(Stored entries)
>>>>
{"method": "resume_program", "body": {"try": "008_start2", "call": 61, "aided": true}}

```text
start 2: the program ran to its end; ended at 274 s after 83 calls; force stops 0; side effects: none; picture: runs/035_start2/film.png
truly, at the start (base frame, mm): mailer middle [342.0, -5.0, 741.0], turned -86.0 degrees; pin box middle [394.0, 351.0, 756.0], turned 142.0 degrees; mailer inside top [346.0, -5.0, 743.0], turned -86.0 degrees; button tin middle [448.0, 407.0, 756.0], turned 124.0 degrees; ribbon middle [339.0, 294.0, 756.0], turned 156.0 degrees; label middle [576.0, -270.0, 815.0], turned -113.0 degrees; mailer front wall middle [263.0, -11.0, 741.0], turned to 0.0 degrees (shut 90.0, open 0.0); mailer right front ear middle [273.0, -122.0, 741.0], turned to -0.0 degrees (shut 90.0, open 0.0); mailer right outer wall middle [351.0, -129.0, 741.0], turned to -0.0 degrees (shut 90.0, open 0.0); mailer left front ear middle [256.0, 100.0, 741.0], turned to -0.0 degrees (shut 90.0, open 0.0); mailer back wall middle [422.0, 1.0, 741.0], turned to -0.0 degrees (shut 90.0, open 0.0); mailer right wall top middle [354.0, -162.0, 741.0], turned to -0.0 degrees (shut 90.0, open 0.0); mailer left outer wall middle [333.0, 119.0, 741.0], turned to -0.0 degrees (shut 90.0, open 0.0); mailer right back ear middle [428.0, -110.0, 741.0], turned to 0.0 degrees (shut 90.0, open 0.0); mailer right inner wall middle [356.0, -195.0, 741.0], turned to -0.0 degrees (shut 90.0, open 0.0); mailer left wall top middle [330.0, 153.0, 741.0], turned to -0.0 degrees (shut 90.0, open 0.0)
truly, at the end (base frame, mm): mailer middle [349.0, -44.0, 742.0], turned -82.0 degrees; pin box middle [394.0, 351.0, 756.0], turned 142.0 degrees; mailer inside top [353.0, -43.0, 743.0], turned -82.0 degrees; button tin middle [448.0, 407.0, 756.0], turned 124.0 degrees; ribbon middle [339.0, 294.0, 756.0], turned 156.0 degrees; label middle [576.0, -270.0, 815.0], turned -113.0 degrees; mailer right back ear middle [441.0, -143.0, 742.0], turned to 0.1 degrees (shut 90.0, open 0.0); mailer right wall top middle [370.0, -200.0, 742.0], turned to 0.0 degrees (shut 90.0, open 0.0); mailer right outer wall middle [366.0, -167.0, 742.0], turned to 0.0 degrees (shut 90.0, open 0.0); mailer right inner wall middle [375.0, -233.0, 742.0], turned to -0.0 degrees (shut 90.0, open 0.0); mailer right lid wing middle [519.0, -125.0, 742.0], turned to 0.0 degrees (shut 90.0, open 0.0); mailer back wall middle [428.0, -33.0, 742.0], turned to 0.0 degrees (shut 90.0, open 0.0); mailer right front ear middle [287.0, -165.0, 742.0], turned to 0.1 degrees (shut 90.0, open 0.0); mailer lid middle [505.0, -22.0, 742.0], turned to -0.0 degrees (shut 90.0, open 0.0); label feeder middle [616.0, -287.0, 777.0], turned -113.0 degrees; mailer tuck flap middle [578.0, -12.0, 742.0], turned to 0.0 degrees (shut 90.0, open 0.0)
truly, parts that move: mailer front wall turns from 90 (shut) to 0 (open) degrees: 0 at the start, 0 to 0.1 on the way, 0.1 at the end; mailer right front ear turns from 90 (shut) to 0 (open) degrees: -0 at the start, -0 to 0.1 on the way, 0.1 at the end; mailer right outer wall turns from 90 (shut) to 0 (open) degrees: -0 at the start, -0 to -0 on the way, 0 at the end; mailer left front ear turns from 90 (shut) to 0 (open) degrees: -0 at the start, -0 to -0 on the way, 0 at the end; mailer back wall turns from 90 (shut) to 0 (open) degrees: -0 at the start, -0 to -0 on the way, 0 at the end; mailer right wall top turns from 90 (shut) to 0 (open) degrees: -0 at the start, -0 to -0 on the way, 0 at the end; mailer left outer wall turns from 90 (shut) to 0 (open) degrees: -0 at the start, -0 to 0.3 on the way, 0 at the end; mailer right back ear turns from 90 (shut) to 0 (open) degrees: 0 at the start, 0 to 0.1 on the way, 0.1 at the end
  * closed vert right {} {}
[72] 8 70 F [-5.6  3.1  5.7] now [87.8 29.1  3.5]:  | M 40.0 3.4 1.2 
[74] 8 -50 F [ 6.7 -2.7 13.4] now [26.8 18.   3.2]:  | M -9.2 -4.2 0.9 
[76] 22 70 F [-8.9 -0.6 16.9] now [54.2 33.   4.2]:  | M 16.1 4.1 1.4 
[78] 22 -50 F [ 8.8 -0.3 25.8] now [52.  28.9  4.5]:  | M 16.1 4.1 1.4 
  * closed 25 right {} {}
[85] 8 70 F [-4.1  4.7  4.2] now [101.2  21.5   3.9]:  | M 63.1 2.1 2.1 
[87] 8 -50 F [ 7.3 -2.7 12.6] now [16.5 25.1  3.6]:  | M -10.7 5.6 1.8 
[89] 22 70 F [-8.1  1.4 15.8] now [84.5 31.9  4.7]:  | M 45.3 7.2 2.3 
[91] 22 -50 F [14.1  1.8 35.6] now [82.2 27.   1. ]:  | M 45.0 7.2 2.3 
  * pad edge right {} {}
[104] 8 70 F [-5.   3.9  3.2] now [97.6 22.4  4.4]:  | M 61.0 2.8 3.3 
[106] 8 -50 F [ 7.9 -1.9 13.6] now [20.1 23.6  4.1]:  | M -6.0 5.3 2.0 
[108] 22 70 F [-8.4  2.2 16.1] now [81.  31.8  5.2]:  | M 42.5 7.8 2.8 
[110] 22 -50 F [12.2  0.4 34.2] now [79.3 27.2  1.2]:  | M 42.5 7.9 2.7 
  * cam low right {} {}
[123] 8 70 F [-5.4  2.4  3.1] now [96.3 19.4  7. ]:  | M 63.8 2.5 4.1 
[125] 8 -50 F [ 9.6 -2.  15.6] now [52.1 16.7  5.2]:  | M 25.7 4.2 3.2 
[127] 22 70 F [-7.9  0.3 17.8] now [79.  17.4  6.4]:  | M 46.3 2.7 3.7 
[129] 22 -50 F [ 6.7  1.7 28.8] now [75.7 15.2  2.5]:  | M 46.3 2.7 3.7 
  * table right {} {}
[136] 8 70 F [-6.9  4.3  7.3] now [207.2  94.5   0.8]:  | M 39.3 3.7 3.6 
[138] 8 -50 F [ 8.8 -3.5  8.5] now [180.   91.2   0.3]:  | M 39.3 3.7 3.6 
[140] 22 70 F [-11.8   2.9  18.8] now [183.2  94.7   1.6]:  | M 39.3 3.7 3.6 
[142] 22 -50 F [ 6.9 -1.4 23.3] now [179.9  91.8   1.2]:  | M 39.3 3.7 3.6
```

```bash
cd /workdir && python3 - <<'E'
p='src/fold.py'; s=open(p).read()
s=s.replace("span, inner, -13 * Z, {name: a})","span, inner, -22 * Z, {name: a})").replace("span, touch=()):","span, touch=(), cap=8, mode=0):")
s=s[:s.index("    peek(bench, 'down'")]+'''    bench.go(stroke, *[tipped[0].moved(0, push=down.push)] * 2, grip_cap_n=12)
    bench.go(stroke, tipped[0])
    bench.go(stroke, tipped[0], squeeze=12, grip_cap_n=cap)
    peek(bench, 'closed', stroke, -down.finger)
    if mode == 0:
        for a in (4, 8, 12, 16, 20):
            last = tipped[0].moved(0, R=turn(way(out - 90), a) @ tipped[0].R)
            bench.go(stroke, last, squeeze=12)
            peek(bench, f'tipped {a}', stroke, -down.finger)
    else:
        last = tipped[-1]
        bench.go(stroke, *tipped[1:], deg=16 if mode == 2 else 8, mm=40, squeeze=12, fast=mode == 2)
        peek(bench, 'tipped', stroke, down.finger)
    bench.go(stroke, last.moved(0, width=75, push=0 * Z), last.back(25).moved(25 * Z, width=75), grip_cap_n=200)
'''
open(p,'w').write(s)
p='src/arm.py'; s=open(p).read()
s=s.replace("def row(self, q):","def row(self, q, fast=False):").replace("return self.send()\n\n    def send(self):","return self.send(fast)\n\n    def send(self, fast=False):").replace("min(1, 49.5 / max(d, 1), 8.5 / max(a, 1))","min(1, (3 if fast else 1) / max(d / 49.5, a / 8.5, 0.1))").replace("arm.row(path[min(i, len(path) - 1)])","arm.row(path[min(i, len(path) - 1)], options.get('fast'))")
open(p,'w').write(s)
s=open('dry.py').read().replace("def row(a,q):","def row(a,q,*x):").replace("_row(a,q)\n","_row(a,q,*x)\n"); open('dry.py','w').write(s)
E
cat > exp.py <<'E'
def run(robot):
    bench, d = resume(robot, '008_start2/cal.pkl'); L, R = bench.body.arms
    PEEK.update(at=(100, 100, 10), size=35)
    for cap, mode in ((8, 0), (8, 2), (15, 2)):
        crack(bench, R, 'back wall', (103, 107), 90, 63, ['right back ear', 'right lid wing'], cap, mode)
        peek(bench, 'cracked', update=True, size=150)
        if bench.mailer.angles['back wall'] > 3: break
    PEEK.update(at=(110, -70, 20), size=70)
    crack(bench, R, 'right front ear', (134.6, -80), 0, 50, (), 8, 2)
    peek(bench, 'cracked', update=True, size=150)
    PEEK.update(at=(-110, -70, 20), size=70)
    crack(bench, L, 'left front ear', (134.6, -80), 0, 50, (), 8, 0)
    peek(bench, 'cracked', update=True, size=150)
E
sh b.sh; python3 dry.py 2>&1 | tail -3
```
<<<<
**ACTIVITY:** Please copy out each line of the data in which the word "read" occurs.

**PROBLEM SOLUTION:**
p='src/fold.py'; s=open(p).read()
p='src/arm.py'; s=open(p).read()
s=open('dry.py').read().replace("def row(a,q):","def row(a,q,*x):").replace("_row(a,q)\n","_row(a,q,*x)\n"); open('dry.py','w').write(s)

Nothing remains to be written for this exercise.